18 Dealing first with paragraph 26, which I have just set out, and the wording I am looking at in the present case, I would have thought the words determine the matter. Nothing could be clearer. Nothing can really be determined by the physical circumstances of the tenements at the date of the grant. The defendant's land was apparently undeveloped bushland. The Commonwealth land was a large area on which there was a Telecom depot with a track to that depot passing through the private land now owned by the defendant. The rest of the Commonwealth land was used for specific purposes or was just open land. There is no evidence of any communication at all between dominant and servient owners. While, as a matter of principle I, like Hodgson JA, would have preferred the view that communications and other extraneous material ought not to be taken into account, but accepting the view that they can be, that does not assist here.
19 Some stress was placed by Mr Hale SC for the defendant, on what is generally described as a doctrine of excessive use. However, in accordance with the decision in Perpetual Trustee v Westfield this is really a matter of construction. A limitation on use is best expressed in grant: a ROC to give access to a church is easily expressed. A right for all purposes is equally clearly expressed.

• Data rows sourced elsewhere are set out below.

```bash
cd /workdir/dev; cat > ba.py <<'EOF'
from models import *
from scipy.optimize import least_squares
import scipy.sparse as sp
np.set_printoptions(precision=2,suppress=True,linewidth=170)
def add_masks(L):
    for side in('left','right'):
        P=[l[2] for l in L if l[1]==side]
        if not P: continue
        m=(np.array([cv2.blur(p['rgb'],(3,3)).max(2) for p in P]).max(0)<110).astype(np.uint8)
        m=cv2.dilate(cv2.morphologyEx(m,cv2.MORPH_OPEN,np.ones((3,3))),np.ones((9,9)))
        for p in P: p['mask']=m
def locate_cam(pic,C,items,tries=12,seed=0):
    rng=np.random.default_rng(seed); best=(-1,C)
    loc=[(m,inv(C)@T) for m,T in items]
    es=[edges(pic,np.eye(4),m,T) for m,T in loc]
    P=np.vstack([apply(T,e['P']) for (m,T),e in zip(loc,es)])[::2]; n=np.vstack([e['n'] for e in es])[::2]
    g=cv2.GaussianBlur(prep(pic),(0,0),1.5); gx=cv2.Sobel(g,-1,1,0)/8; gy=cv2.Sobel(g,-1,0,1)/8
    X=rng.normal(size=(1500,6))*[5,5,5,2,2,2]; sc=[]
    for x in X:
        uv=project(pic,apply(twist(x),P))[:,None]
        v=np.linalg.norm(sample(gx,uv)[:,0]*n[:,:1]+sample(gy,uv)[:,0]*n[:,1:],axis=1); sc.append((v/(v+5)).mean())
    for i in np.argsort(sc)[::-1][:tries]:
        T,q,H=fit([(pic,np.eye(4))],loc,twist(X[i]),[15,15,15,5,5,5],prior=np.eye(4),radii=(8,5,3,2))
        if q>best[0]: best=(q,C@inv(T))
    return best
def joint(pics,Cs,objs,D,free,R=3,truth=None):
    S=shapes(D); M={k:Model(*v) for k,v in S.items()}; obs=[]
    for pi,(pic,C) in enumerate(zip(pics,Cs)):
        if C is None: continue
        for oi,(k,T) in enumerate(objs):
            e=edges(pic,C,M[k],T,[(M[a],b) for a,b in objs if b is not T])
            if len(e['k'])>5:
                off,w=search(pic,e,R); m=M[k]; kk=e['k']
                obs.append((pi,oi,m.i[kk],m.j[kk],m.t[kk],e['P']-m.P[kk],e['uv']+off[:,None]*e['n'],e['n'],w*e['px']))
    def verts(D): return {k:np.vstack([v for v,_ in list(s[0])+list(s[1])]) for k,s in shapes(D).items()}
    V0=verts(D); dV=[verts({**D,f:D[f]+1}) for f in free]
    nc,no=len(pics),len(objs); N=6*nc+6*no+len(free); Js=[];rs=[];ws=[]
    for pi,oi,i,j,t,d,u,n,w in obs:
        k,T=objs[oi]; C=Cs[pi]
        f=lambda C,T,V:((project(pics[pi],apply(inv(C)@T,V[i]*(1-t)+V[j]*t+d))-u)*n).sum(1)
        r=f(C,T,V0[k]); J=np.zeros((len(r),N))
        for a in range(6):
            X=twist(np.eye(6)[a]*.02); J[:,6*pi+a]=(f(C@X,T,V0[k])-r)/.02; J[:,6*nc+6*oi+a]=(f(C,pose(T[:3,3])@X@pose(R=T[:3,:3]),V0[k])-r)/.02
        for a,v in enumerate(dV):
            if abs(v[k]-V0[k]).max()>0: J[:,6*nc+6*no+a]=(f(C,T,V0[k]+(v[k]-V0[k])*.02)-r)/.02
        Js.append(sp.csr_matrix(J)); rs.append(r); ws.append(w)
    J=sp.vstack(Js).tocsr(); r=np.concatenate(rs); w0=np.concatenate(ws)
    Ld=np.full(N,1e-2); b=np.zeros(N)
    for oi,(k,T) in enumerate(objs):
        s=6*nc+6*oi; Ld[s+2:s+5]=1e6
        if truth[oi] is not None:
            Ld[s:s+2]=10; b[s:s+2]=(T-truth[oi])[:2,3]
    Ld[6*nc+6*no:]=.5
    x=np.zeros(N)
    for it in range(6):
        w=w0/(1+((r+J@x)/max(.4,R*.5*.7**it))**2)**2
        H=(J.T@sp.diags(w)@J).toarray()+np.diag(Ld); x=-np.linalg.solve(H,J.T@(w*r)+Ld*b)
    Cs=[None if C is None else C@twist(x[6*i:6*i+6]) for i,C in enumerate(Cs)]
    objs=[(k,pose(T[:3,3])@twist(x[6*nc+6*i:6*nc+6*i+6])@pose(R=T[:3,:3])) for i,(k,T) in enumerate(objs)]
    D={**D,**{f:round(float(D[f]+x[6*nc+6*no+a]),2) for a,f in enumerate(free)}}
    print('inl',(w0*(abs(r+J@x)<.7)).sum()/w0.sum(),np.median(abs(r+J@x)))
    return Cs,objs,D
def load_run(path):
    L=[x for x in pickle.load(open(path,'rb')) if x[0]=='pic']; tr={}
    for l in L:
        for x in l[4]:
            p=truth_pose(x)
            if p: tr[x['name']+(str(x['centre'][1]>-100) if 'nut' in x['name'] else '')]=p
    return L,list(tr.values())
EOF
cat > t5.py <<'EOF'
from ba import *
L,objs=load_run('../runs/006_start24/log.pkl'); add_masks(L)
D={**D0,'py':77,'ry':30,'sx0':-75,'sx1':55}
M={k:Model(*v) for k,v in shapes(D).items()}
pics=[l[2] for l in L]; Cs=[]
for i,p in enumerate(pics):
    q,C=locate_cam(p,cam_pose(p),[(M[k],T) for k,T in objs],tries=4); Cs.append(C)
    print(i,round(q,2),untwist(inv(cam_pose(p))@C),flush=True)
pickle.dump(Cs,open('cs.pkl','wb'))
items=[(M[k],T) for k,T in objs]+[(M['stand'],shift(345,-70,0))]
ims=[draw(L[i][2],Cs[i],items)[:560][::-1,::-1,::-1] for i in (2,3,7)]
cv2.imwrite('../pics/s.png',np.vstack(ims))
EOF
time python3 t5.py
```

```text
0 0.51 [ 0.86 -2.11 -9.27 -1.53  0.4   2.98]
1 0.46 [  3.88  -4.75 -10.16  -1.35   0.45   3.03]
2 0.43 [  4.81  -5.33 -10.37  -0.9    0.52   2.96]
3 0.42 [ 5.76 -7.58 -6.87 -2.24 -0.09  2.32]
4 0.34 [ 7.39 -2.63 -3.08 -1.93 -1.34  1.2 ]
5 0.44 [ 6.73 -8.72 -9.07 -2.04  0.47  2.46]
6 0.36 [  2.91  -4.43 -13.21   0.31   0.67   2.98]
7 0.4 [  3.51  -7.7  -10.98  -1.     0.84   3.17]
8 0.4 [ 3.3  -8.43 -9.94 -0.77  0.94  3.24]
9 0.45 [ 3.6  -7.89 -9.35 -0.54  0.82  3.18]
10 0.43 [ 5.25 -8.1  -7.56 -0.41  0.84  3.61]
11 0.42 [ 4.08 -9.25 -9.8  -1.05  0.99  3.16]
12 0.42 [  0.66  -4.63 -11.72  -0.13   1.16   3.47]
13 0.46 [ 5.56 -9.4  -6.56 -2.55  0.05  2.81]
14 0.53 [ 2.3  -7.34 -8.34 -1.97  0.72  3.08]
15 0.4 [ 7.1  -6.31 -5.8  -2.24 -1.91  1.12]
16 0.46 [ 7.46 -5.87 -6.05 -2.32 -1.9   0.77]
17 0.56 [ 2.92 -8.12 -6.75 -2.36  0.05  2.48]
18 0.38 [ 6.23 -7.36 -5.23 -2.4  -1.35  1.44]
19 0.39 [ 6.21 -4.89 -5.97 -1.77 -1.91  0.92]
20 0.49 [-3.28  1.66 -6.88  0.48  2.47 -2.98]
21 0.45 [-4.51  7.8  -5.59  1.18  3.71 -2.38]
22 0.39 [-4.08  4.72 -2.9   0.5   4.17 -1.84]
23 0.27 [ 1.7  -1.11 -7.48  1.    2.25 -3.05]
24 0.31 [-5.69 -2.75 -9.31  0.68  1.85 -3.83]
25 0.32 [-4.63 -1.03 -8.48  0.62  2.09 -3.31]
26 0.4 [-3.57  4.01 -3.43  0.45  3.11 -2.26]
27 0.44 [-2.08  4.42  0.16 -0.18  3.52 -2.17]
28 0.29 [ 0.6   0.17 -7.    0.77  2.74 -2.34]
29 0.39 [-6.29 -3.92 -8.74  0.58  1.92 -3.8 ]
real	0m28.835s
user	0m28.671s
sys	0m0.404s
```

20 The cases to which I was referred in particular are, I think, explained by their wording. The main case relied upon was Jelbert v Davis [1968] 1 WLR 589. This dealt with a grant of a ROC over a driveway about 180 yards long leading from the highway to the land sold to the grantee, which was then used as farming land. The grantee later obtained planning approval for a tourist caravan site for up to 200 caravans for six months of each year. The ROC was for all purposes, but was to be used in common with all other persons having the same right. Other farmers used the driveway for access to their own properties and for farming vehicles and the like. The decision turned on the finding that although the grant was for all purposes, its proper construction did not authorise unlimited use because the interests of other persons with the same right had to be taken into account so that the driveway could not be used by the owner of the land on which the caravans were placed so as to interfere with the use by other persons. In discussing this on page 595 Lord Denning said: "The only way in which the rights of all can be reconciled is by holding that none of them must use the way excessively". While on their face those words may seem to indicate some doctrine of excessive use they are I think best taken as relevant to the proper construction of the grant. That is made apparent from the next paragraph in the judgment which is as follows:
More generally, the true proposition is that no one of those entitled to the right of way must use it to an extent which is beyond anything which was contemplated at the time of the grant.